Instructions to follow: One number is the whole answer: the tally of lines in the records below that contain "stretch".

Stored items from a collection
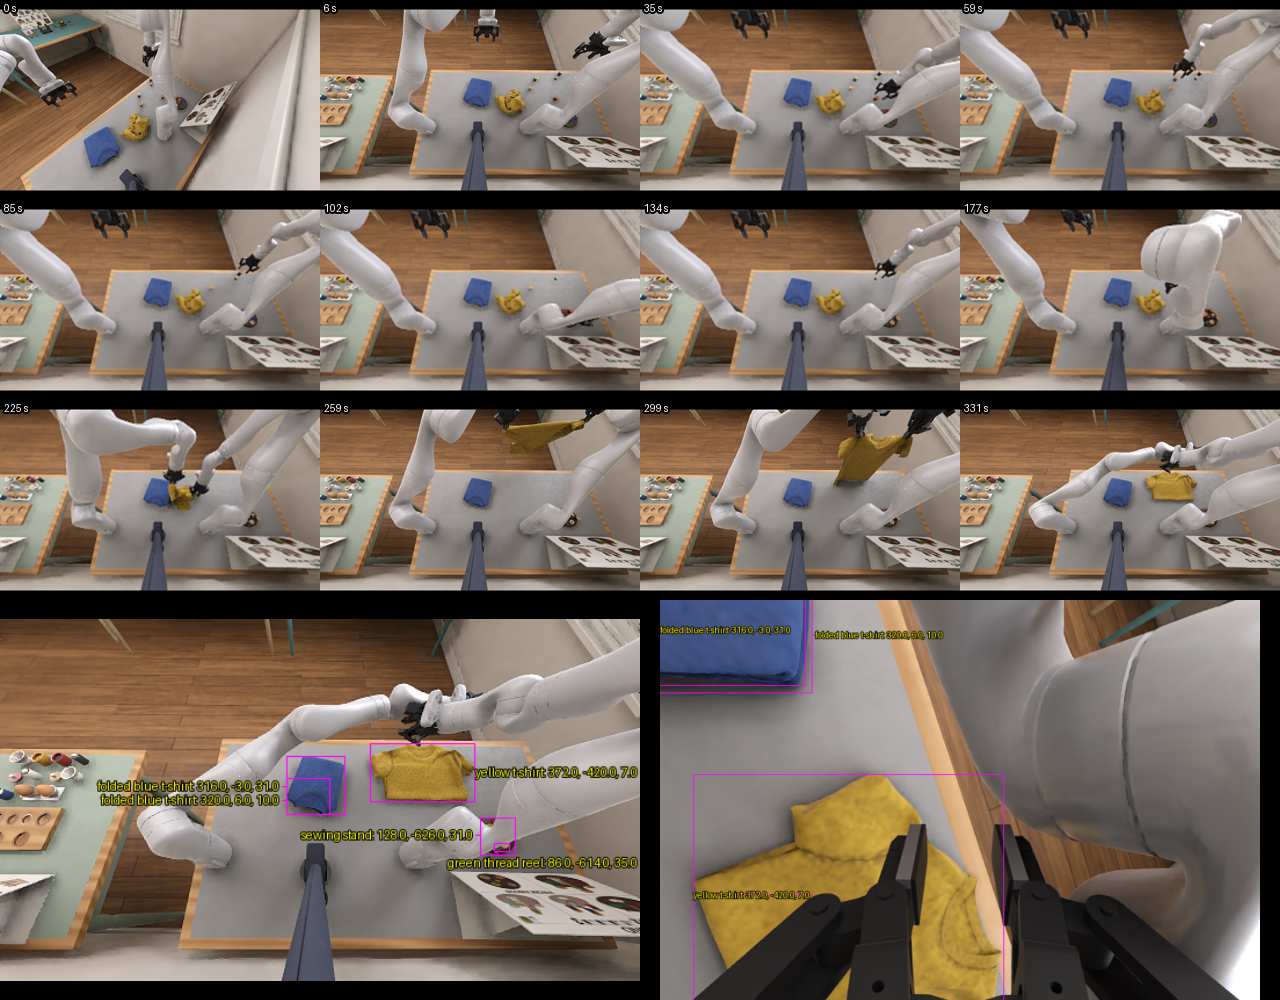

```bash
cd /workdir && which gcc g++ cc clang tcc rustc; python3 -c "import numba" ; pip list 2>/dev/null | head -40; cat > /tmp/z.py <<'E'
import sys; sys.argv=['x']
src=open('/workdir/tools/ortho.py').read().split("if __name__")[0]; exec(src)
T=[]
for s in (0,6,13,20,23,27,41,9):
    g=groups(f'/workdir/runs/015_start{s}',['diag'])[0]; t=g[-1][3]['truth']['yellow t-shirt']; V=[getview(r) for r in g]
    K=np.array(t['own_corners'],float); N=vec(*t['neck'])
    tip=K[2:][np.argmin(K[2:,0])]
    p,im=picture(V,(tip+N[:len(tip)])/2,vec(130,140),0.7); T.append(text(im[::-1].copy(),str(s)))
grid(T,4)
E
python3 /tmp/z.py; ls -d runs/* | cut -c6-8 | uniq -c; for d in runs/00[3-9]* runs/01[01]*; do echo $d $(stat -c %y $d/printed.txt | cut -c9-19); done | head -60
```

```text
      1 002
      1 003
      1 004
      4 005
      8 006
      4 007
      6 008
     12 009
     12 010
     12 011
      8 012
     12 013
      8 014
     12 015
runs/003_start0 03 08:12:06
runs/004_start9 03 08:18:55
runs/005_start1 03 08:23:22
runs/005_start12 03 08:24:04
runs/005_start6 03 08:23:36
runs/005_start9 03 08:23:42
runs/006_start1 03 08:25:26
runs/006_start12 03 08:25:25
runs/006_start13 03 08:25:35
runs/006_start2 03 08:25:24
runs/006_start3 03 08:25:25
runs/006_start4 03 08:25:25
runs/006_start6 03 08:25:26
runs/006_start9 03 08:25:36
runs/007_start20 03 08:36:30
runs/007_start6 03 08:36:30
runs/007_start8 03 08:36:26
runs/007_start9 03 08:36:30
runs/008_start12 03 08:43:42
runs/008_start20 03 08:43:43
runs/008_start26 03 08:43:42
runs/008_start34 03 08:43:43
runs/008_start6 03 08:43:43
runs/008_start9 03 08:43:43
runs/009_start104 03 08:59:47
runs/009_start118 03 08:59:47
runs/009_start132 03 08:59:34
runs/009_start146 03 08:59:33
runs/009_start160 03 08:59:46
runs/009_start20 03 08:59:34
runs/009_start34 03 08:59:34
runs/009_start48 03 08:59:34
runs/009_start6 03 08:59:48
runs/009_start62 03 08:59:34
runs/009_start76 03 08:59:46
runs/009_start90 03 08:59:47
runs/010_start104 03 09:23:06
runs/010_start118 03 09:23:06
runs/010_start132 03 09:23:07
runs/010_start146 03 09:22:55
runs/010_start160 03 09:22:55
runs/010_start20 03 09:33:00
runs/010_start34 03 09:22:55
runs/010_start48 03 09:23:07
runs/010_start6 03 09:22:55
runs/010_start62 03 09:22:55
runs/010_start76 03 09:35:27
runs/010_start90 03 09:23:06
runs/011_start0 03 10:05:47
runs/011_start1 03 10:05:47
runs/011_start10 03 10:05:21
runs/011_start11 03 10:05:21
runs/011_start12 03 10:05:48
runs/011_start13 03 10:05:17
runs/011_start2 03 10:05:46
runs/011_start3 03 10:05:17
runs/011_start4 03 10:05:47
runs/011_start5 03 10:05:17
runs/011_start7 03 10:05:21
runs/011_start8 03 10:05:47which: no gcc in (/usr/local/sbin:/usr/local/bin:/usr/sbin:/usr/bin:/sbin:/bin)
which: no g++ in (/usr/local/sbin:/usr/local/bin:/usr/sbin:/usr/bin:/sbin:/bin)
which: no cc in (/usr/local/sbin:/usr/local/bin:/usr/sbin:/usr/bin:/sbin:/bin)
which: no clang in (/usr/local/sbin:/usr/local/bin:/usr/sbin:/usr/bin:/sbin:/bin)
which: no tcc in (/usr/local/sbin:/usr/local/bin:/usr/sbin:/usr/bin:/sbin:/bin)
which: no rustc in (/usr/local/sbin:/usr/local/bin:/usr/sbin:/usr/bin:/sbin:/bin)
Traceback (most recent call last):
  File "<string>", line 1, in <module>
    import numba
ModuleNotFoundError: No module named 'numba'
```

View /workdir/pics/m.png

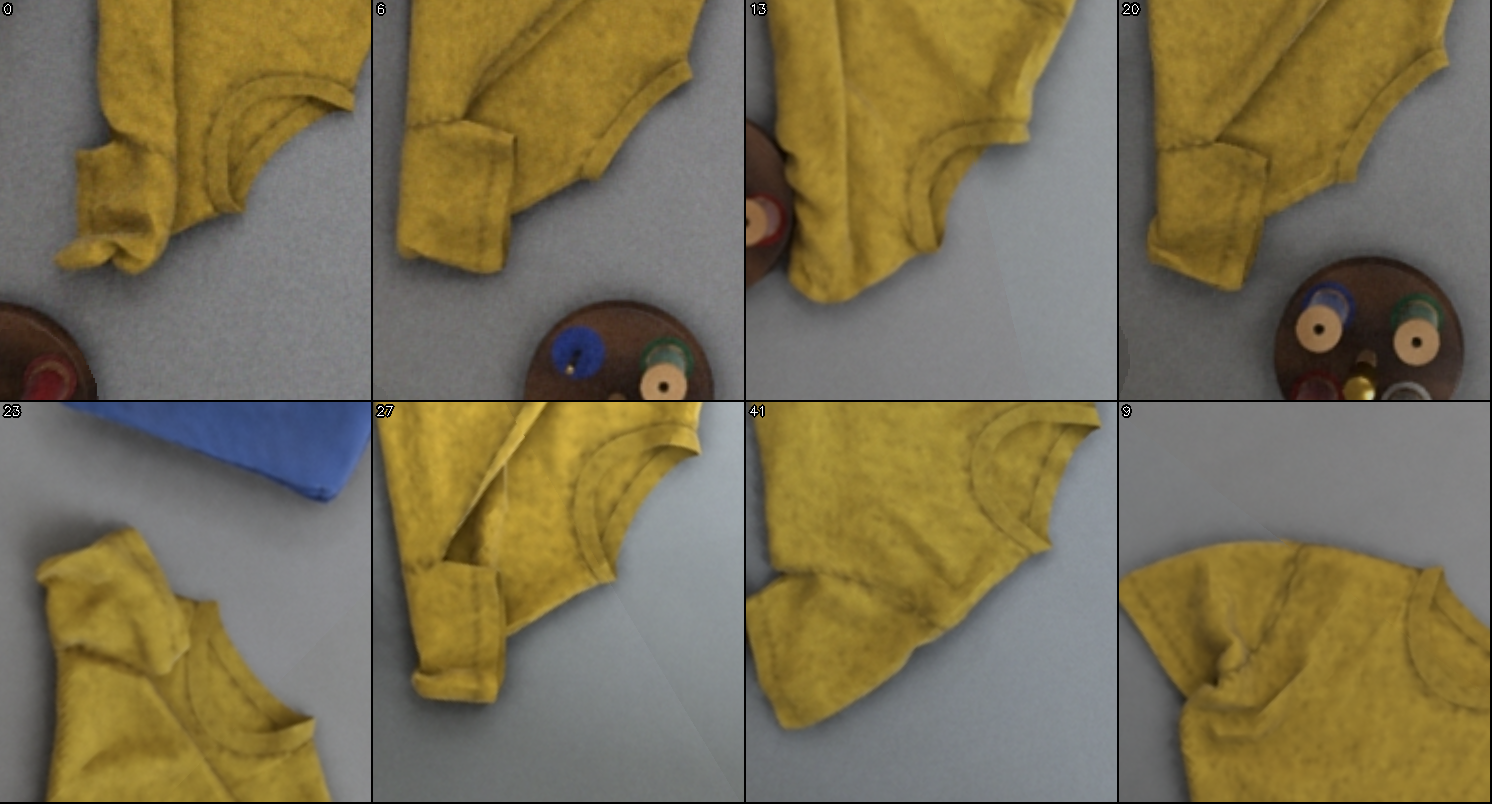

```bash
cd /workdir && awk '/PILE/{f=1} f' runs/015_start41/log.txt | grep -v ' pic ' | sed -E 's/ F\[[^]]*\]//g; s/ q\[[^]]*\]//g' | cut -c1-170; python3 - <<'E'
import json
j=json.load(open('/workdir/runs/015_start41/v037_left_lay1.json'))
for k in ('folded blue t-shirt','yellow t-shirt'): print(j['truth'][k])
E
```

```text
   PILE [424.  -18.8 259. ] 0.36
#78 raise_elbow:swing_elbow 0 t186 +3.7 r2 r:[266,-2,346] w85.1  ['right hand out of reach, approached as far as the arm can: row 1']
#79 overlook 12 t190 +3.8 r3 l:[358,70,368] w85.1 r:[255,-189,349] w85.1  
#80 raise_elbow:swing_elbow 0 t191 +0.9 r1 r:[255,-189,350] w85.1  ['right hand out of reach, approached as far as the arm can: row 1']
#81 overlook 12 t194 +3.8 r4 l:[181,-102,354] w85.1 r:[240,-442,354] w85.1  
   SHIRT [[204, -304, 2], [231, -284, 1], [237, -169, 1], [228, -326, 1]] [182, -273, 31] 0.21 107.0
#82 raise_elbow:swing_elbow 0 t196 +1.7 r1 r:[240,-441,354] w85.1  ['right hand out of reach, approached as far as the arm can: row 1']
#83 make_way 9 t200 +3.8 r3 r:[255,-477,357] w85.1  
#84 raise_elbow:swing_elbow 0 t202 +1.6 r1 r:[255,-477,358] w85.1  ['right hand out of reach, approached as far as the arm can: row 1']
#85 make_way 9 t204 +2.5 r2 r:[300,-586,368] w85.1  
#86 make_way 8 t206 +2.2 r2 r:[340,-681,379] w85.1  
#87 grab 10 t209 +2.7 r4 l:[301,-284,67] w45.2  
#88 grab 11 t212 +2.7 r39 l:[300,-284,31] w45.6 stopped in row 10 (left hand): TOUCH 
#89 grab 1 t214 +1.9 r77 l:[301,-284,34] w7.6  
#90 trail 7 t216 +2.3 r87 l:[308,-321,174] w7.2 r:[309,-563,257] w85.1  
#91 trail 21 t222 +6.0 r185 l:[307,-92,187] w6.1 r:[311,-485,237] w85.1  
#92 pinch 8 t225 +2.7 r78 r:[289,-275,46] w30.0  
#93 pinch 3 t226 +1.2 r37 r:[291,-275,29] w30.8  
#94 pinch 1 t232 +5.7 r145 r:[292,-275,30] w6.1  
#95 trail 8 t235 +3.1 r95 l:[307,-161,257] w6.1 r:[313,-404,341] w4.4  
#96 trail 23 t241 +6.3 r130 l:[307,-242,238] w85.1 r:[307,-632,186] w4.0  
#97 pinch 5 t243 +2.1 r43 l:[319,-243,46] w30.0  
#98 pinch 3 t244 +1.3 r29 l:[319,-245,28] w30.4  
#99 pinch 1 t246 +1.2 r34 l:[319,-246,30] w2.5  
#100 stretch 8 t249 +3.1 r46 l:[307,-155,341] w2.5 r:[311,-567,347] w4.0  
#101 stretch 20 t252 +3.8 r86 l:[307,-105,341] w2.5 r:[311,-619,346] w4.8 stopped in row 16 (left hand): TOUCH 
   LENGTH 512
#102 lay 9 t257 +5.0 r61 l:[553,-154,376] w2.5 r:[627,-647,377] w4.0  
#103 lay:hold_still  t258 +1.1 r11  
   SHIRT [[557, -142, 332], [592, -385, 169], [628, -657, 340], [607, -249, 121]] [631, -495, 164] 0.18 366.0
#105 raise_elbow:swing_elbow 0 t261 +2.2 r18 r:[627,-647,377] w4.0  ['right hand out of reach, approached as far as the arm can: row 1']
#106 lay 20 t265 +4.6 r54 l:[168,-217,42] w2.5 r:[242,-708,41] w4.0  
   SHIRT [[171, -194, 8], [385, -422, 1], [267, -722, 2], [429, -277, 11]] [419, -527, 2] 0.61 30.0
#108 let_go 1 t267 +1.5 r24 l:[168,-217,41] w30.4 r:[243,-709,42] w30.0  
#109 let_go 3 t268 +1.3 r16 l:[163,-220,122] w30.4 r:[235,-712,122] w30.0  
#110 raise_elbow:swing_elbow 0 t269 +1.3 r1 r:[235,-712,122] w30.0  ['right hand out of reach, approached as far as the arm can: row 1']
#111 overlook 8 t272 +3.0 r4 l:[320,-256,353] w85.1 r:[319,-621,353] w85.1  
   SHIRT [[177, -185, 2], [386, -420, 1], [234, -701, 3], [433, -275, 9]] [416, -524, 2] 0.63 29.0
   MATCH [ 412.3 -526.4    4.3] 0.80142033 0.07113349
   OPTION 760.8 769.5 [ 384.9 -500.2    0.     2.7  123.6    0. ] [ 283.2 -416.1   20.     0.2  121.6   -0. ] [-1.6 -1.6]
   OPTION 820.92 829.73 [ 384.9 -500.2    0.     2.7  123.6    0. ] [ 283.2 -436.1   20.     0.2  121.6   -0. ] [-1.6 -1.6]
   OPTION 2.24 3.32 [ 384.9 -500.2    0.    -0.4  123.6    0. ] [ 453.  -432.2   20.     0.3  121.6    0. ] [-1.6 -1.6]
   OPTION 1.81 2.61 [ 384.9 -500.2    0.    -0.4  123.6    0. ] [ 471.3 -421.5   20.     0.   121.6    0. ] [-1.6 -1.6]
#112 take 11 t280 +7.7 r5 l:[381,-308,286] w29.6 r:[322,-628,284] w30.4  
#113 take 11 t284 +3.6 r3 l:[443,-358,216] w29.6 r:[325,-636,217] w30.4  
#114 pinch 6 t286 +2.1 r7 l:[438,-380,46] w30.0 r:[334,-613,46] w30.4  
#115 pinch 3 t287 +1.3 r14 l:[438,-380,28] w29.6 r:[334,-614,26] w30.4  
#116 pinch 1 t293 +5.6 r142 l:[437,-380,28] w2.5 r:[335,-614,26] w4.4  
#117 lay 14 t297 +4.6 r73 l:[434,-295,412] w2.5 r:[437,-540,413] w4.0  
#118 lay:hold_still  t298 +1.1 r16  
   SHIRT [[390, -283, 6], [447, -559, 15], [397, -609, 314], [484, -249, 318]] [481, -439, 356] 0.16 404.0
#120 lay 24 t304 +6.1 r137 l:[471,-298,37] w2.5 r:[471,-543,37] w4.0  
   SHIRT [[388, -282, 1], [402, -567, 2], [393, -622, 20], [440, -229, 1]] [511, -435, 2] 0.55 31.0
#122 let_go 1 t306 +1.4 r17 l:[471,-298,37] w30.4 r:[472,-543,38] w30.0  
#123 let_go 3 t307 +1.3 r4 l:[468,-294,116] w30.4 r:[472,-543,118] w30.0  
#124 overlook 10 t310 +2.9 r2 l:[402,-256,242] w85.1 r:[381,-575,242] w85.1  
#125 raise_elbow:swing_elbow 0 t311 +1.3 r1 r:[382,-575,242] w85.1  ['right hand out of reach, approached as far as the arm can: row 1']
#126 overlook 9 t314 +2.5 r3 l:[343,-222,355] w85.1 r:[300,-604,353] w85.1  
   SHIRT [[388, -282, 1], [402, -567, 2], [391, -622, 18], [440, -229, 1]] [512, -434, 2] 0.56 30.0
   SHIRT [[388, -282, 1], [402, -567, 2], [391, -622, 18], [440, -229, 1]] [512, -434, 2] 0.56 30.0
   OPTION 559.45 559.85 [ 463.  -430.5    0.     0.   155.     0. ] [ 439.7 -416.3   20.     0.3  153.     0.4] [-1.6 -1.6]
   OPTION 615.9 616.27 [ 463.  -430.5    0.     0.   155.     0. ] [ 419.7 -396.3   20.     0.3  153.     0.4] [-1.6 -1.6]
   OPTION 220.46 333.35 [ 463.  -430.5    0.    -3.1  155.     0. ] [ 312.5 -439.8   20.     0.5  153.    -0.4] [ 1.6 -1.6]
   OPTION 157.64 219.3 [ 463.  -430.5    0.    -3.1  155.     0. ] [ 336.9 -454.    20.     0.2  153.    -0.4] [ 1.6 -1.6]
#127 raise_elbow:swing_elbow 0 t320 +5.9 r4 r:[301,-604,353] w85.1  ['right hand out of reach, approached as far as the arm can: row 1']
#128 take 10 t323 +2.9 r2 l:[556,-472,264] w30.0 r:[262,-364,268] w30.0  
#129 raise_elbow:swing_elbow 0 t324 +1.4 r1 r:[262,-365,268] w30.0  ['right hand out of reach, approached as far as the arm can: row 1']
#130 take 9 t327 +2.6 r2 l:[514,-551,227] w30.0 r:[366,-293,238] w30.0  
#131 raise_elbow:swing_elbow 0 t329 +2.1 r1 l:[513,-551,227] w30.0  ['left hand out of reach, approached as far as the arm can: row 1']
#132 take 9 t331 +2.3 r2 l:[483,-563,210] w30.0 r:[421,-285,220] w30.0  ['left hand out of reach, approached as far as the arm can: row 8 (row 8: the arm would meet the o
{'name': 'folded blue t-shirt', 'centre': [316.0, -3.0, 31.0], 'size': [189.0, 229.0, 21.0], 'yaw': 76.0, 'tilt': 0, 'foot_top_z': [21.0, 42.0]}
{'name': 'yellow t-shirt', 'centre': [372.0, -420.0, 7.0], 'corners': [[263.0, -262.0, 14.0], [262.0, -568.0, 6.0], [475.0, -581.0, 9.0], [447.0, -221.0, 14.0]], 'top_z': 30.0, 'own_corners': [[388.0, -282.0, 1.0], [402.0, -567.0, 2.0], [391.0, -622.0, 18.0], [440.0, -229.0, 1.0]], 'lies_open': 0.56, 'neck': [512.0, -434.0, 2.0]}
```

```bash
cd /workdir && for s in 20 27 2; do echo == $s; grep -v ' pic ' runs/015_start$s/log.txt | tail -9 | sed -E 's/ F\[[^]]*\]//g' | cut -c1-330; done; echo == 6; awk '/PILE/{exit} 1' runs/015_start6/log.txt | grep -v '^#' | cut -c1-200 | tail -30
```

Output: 2